Maccabi Tel Aviv ist der FC Basel des israelischen Fussballs: ein Serienmeister, der seine Herausforderungen in Europa sucht. Am Mittwoch kommt es zur dritten Begegnung mit dem FCB innert zwei Jahren. Im letzten Test verlor Maccabi den Final des israelischen Supercups – die Fans von Maccabi Tel Aviv üben sich bereits in Galgenhumor.
Der Pokal war unwichtig, nicht aber das Spiel. Trainer Slavisa Jokanovic schickte am vergangenen Samstagabend die Besten aufs Feld: den schnellen und trickreichen nigerianischen Stürmer Nosa Igiebor, den aus der Schweiz zurückgekehrten Allrounder Avi Rikan, den routinierten Verteidiger Tal Ben Haim mit zehn Jahren Erfahrung aus der Premier League.

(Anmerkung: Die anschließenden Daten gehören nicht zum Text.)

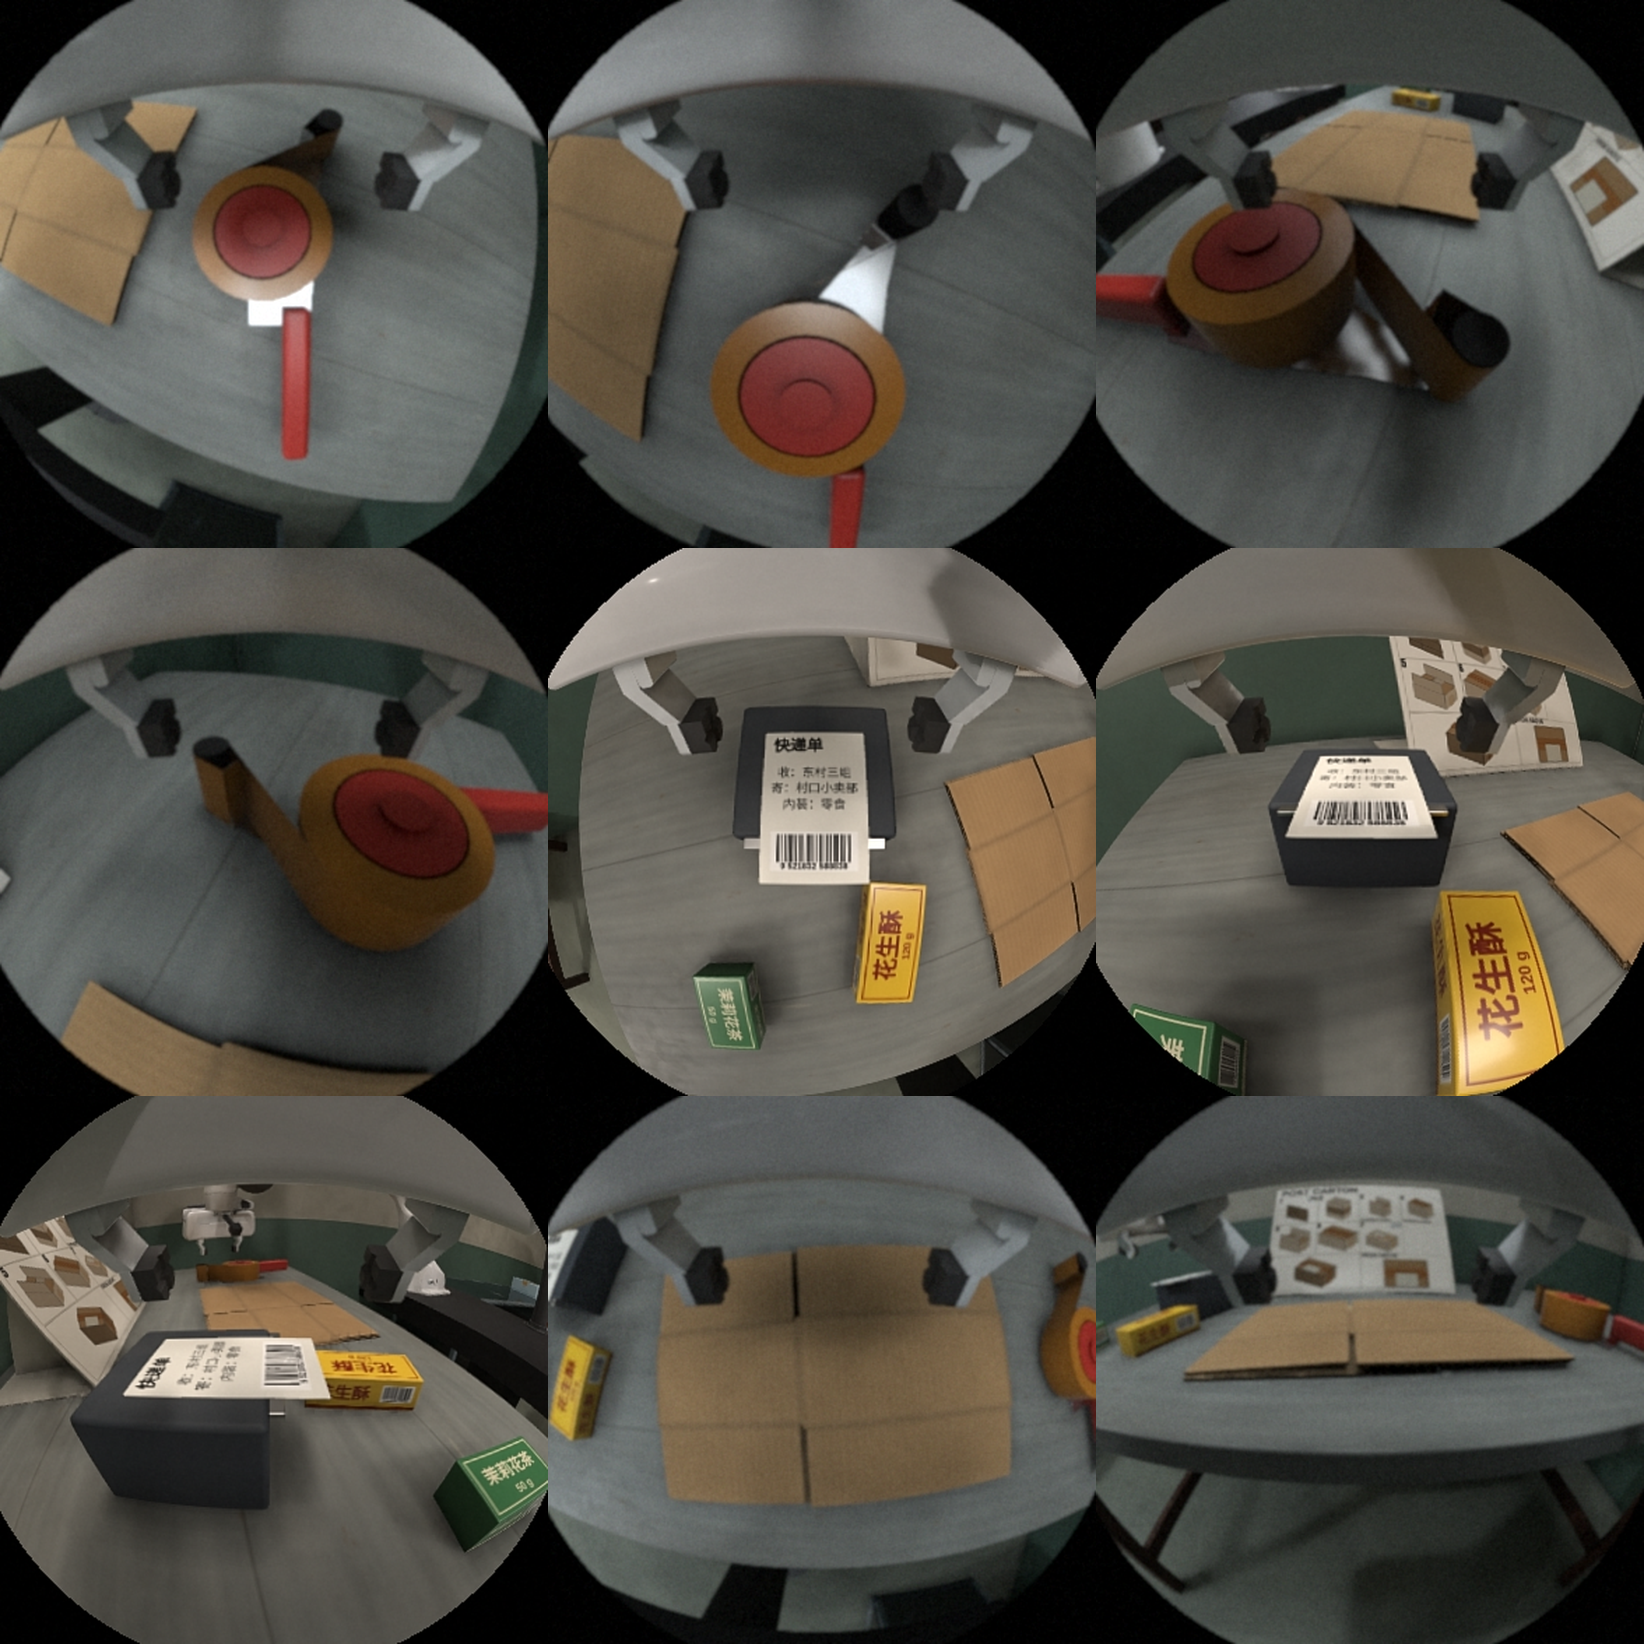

Und natürlich seinen Star Eran Zahavi, die Lebensversicherung von Maccabi Tel Aviv. Coach Jokanovic, erst seit wenigen Wochen am Mittelmeer im Amt, machte Zahavi in entwaffnender Offenheit sogleich zur «Strategie»: Der Ball soll zum zentralen Mittelfeldspieler, auf dass der damit etwas anzufangen wisse.
In der zweiten Runde der Champions-League-Qualifikation hatte das funktioniert: Maccabi Tel Aviv reiste mit einer 1:2-Heimniederlage unter grossem Druck zum Rückspiel ins tschechische Pilsen, wo Zahavi beide Tore erzielte und sein Team mit einem 2:0-Auswärtssieg für die Playoffs qualifizierte.
Eine Verletzung wollte vor dem Spiel gegen Basel niemand riskieren
Am Samstagabend ging es für Maccabi um den Gewinn eines Wettbewerbs, der kaum Tradition hat und entsprechend wenige Zuschauer anlockt: den israelischen Supercup. 3000, vielleicht 4000 Fans unterstützten Maccabi Tel Aviv, den Doublegewinner der letzten Saison, dem deswegen dieser Pokal eigentlich kampflos hätte übergeben werden müssen.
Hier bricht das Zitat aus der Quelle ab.